Plenário aprova MP que prorroga ‘Refis da Crise’

O Plenário do Senado aprovou nesta terça-feira (27) Projeto de Lei de Conversão 10/2014, decorrente da Medida Provisória 638/2014, que permite às empresas do programa Inovar-Auto importar softwares sem similar nacional e prorroga o prazo de adesão ao chamado Refis da Crise.  O projeto também reabre o prazo para que entidades filantrópicas de saúde possam aderir a programas de moratória e remissão de dívidas em relação a tributos do Fisco federal (Prosus), transforma em autorização a modalidade do serviço de transporte interestadual e internacional de passageiros e regulariza terrenos ocupados por entidades filantrópicas no Distrito Federal.  Os senadores aprovaram o PLV que havia sido encaminhado pela Câmara dos Deputados, mas reintroduziram no texto parte dos artigos incorporados na comissão mista que analisou a MP 638/2014 e que haviam ficado de fora depois da aprovação da matéria na Câmara. Com as mudanças, o projeto de conversão retorna àquela Casa para nova análise.
Entre as medidas recolocadas no PLV pelos senadores está a mudança do regime de outorga para autorização para prestação de serviço de transporte regular interestadual e internacional de passageiros. Com a alteração, que deverá ser feita à medida que vençam os contratos de permissão vigentes, caberá à Agência Nacional de Transporte Terrestre (ANTT) a tarefa de regulamentar e fiscalizar a atividade.
A ANNT também poderá, pelo prazo de cinco anos, fixar as tarifas máximas a serem cobradas pelo transporte interestadual e internacional de passageiros, assim como seus reajustes.
A justificativa para a mudança de modalidade é, segundo os senadores, permitir que a atividade seja realizada de maneira mais rápida e eficiente, uma vez que os modelos de concessão e permissão seriam de difícil operacionalização. Relator-revisor da matéria, o senador Ivo Cassol (PP-RO) deu parecer contrário à mudança de regime, mas foi derrotado em Plenário.
- Eu brigo para que a gente possa ter a menor tarifa de ônibus. Andar de ônibus às vezes é mais caro do que andar de avião. Eu queria licitação para todas as linha do país – argumentou.
Lotes de igrejas
A outra medida retomada pelos senadores foi a regularização de terrenos de entidades religiosas de qualquer culto e de entidades de assistência social que tenham se instalado no Distrito Federal até 31 de dezembro de 2006. Para ter seu lote regularizado, é preciso que essas entidades estejam efetivamente realizando suas atividades no local.
- Essa medida era uma questão de justiça com DF e estamos regularizando os terrenos para todas as religiões – agradeceu o senador Gim, que presidiu a comissão mista.
A regularização dos lotes só poderá ser feita em áreas urbanas.
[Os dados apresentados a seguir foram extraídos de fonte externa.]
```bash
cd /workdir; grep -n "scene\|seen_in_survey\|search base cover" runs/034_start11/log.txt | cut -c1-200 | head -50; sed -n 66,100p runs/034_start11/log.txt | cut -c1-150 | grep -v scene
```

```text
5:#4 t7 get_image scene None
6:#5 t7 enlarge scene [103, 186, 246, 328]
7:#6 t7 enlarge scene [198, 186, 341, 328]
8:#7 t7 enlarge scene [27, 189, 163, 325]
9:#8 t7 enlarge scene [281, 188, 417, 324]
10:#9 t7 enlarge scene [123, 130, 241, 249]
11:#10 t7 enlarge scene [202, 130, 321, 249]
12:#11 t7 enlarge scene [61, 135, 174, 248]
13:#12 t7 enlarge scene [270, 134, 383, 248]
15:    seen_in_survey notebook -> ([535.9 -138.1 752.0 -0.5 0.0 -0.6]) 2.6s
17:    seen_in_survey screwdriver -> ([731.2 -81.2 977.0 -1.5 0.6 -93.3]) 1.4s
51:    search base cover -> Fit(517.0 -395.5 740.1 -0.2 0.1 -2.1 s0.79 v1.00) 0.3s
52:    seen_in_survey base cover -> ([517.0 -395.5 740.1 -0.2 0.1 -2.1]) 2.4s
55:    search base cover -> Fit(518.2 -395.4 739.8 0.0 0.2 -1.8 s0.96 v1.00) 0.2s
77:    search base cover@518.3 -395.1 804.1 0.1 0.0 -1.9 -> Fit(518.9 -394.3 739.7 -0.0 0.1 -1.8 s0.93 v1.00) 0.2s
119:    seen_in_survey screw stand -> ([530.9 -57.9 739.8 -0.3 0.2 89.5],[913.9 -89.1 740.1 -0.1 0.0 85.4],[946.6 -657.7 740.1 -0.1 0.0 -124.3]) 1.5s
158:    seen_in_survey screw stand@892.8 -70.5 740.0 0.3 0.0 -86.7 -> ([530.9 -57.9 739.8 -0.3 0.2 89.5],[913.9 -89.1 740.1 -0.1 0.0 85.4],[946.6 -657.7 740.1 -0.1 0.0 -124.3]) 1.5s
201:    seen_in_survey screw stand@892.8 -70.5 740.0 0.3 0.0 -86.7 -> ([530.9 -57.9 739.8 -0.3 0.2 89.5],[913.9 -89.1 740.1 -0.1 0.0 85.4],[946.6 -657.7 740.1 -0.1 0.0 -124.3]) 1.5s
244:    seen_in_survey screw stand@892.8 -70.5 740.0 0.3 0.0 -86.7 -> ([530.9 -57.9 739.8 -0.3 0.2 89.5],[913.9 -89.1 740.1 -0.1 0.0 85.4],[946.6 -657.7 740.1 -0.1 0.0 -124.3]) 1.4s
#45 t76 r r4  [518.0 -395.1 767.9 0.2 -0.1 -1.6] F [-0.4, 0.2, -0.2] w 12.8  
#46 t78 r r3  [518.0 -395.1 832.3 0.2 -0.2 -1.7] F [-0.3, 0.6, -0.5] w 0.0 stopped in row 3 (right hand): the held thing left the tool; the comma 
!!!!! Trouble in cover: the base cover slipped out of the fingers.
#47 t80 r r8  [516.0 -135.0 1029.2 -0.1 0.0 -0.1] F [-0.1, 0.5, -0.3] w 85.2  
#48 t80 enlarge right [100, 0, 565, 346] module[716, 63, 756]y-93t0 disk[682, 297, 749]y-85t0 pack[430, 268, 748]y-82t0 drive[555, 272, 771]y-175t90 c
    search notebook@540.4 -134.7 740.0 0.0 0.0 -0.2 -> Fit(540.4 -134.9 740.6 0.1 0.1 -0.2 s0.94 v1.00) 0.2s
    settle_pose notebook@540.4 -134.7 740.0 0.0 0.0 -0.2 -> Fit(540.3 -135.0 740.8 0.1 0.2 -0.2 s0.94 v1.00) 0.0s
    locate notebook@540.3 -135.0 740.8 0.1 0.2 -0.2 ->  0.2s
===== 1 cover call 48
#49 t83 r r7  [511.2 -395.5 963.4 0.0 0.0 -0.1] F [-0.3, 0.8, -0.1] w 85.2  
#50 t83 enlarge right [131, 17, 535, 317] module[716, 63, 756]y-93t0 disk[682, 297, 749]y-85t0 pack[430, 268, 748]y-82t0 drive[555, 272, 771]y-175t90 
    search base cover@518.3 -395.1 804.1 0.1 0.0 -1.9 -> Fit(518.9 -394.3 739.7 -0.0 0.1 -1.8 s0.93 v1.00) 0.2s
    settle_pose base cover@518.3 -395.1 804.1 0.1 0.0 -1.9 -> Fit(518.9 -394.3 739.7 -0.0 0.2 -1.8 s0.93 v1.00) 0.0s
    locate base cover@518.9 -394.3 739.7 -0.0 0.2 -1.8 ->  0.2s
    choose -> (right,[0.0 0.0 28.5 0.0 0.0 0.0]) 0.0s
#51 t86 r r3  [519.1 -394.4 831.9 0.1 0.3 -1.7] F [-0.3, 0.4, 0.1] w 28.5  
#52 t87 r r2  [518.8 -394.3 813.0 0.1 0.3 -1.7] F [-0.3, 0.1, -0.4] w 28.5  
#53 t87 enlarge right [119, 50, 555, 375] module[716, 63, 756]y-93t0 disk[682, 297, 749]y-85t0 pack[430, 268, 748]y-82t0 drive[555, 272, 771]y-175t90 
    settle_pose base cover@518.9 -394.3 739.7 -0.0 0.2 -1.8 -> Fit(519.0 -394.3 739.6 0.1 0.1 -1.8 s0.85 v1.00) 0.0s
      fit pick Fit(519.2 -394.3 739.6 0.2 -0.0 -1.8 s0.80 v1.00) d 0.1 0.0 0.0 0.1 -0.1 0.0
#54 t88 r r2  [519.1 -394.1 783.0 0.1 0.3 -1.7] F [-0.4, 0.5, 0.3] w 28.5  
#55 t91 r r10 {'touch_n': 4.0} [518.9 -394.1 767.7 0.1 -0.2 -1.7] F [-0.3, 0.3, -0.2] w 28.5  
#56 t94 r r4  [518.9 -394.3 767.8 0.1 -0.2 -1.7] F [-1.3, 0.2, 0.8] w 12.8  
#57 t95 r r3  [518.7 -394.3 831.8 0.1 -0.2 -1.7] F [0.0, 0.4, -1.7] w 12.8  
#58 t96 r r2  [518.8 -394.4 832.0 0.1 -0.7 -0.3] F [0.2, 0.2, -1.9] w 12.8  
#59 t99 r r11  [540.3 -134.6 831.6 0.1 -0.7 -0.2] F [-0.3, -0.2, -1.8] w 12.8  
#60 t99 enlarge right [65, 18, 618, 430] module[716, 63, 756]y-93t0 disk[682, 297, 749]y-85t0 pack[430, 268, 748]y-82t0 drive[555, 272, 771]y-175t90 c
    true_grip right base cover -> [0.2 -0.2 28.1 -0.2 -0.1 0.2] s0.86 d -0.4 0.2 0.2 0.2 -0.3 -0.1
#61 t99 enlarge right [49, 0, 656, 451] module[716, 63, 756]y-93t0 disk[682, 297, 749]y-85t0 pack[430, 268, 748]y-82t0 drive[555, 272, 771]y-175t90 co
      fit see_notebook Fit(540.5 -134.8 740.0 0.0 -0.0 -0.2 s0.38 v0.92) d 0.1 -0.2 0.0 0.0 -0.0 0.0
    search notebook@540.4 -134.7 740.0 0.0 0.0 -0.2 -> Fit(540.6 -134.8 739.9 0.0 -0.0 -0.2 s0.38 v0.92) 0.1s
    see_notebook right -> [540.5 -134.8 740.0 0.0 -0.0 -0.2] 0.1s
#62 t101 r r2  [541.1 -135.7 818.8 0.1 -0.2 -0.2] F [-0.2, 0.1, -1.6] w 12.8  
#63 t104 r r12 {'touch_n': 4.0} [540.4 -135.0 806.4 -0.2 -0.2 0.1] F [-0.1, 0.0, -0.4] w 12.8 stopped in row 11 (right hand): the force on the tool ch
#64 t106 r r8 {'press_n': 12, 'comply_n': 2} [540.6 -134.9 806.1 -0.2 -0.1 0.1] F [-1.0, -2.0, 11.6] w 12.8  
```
Fica proibida a alteração do uso do imóvel – cláusula que deverá constar da escritura do terreno ou de seu contrato de concessão.
Refis
O PLV 10/2014 prorroga o prazo de adesão ao chamado Refis da Crise, criado pelas Leis 11.941/2009 e 12.249/2010, oriundas de medidas provisórias. Seu nome deriva da crise econômica mundial de 2008, que atingiu as empresas brasileiras, especialmente exportadoras. Mas o parcelamento, que incorporou dívidas existentes até 2008, beneficiou também débitos de pessoas físicas.
Pela matéria, o devedor com dívida até R$ 1 milhão terá de pagar 10% do valor total na adesão. Se a dívida for acima de R$ 1 milhão, a empresa deverá pagar 20%. Em ambos os casos, o pagamento pode ser feito em até cinco parcelas.
O Refis tinha sido inserido na MP 627/2013, que muda a forma de tributação dos lucros obtidos por multinacionais brasileiras advindos de suas controladas no exterior, mas foi vetado pela presidente Dilma Rousseff.
Inovar-Auto
Originalmente, a MP 638/2014 incluiu importações de softwares e de equipamentos sem similares nacionais, bem como de peças de reposição de valor menor que 10% do maquinário a que pertencem no rol de atividades que geram crédito presumido de Imposto sobre Produtos Importados (IPI), dentro do programa Inovar-Auto.
O programa, instituído pela Lei 12.715/2012 e com vigência até 31 de dezembro de 2017, permite às empresas participantes apurar crédito presumido de IPI de gastos realizados no país em áreas como pesquisa, desenvolvimento e inovação tecnológica e com insumos estratégicos. O objetivo é incentivar o investimento em pesquisa e tecnologia na indústria automobilística nacional.
A MP também determinou que as empresas que forneçam insumos a montadoras participantes do Inovar-Auto devem informar ao Ministério do Desenvolvimento, Indústria e Comércio Exterior os compradores, os valores e demais características dos produtos fornecidos. A intenção do governo é monitorar as empresas participantes do programa, assim como toda a cadeia produtiva do setor automotivo.
Fornecedores que não apresentarem as informações ficarão sujeitos a multa de 2% sobre o valor das operações. Para o caso de informações incorretas, a penalidade será de 1% sobre a diferença entre o valor informado e o devido.
O projeto ainda estabelece que multas advindas do descumprimento do programa deverão ser recolhidas junto ao Fundo Nacional de Desenvolvimento Científico e Tecnológico (FNDCT).
Santas Casas
O PLV também reabre o prazo de adesão das entidades filantrópicas da área de saúde ao programa de moratória e remissão de dívidas dessas entidades em relação a tributos do Fisco federal (Prosus).
A moratória prevista no Prosus vale para pendências com a Receita Federal e a Procuradoria-Geral da Fazenda Nacional (PGFN) até janeiro de 2014. A Lei 12.873/2013, atualmente em vigor, prevê moratória das dívidas até setembro de 2013. O texto retira a incidência de juros e correção monetária sobre o total da dívida tributária das entidades filantrópicas.

Fonte: Noticias Fiscais
Com informações da Agência Câmara

viaPlenário aprova MP que prorroga ‘Refis da Crise’ — Senado Federal – Portal de Notícias.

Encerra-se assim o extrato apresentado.